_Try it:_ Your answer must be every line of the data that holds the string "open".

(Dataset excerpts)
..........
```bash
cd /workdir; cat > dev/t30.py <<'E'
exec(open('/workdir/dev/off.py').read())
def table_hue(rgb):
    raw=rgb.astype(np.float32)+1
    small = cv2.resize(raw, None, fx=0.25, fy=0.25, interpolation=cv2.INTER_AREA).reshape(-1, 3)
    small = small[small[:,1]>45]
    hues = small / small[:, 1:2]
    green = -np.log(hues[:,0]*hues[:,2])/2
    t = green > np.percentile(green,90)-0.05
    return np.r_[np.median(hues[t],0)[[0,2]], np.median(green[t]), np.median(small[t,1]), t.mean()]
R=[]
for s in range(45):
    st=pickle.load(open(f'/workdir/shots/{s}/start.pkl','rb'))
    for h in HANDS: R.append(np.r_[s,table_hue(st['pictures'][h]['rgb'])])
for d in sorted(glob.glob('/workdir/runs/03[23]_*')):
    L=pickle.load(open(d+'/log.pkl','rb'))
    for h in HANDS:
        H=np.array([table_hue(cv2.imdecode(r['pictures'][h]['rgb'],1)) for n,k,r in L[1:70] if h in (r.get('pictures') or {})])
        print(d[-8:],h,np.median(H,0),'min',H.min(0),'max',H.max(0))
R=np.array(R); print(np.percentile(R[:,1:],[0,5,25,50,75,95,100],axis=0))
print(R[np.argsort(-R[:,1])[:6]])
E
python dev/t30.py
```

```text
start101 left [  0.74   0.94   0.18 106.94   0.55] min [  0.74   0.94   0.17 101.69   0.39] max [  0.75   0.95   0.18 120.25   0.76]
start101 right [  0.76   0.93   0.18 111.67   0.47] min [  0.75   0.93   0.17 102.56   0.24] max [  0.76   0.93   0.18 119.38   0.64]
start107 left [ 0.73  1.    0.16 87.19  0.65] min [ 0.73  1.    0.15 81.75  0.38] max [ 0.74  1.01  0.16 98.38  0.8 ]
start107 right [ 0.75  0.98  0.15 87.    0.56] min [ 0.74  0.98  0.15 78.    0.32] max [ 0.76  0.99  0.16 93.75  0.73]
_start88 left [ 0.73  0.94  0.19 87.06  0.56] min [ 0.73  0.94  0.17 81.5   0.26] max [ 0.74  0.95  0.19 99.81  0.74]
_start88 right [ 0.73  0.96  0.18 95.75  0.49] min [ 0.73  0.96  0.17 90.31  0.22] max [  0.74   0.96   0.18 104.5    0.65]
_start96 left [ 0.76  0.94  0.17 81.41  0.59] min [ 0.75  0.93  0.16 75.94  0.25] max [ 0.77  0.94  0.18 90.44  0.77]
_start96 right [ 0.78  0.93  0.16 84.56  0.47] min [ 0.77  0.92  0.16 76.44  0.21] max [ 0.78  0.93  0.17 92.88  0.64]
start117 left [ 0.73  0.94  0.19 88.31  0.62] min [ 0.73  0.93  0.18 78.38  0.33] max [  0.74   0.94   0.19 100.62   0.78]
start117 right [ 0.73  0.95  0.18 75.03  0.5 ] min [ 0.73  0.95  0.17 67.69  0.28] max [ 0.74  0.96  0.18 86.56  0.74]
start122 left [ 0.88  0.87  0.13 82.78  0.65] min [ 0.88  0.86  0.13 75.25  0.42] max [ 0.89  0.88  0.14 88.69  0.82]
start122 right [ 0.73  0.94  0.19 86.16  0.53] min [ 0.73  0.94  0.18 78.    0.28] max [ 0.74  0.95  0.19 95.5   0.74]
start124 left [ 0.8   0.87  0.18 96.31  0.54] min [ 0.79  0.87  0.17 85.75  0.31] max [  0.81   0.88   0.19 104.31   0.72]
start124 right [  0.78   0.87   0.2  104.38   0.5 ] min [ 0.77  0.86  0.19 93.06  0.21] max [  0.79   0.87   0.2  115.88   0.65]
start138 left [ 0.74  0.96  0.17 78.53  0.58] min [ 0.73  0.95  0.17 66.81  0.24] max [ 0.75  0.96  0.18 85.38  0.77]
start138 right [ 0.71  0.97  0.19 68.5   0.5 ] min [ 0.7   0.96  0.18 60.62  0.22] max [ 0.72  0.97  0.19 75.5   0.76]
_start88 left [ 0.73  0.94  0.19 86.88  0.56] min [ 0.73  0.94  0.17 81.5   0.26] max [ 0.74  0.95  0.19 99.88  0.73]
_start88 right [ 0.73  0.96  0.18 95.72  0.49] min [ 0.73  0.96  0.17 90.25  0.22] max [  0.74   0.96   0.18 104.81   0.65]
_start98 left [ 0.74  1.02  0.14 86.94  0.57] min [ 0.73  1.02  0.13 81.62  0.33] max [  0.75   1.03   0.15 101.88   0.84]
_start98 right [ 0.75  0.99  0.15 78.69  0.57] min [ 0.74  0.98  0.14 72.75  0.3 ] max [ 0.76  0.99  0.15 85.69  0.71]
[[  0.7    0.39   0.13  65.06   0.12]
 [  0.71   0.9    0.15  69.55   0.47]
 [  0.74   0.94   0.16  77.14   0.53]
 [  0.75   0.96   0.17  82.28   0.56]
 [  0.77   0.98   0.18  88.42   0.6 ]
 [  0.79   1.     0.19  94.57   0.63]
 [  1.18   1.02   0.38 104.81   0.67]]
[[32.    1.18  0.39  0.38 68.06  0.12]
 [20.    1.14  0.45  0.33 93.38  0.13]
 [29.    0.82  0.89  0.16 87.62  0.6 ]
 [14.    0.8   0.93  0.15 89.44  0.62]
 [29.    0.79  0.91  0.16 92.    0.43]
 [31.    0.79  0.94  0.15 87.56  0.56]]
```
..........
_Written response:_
exec(open('/workdir/dev/off.py').read())
    st=pickle.load(open(f'/workdir/shots/{s}/start.pkl','rb'))
    L=pickle.load(open(d+'/log.pkl','rb'))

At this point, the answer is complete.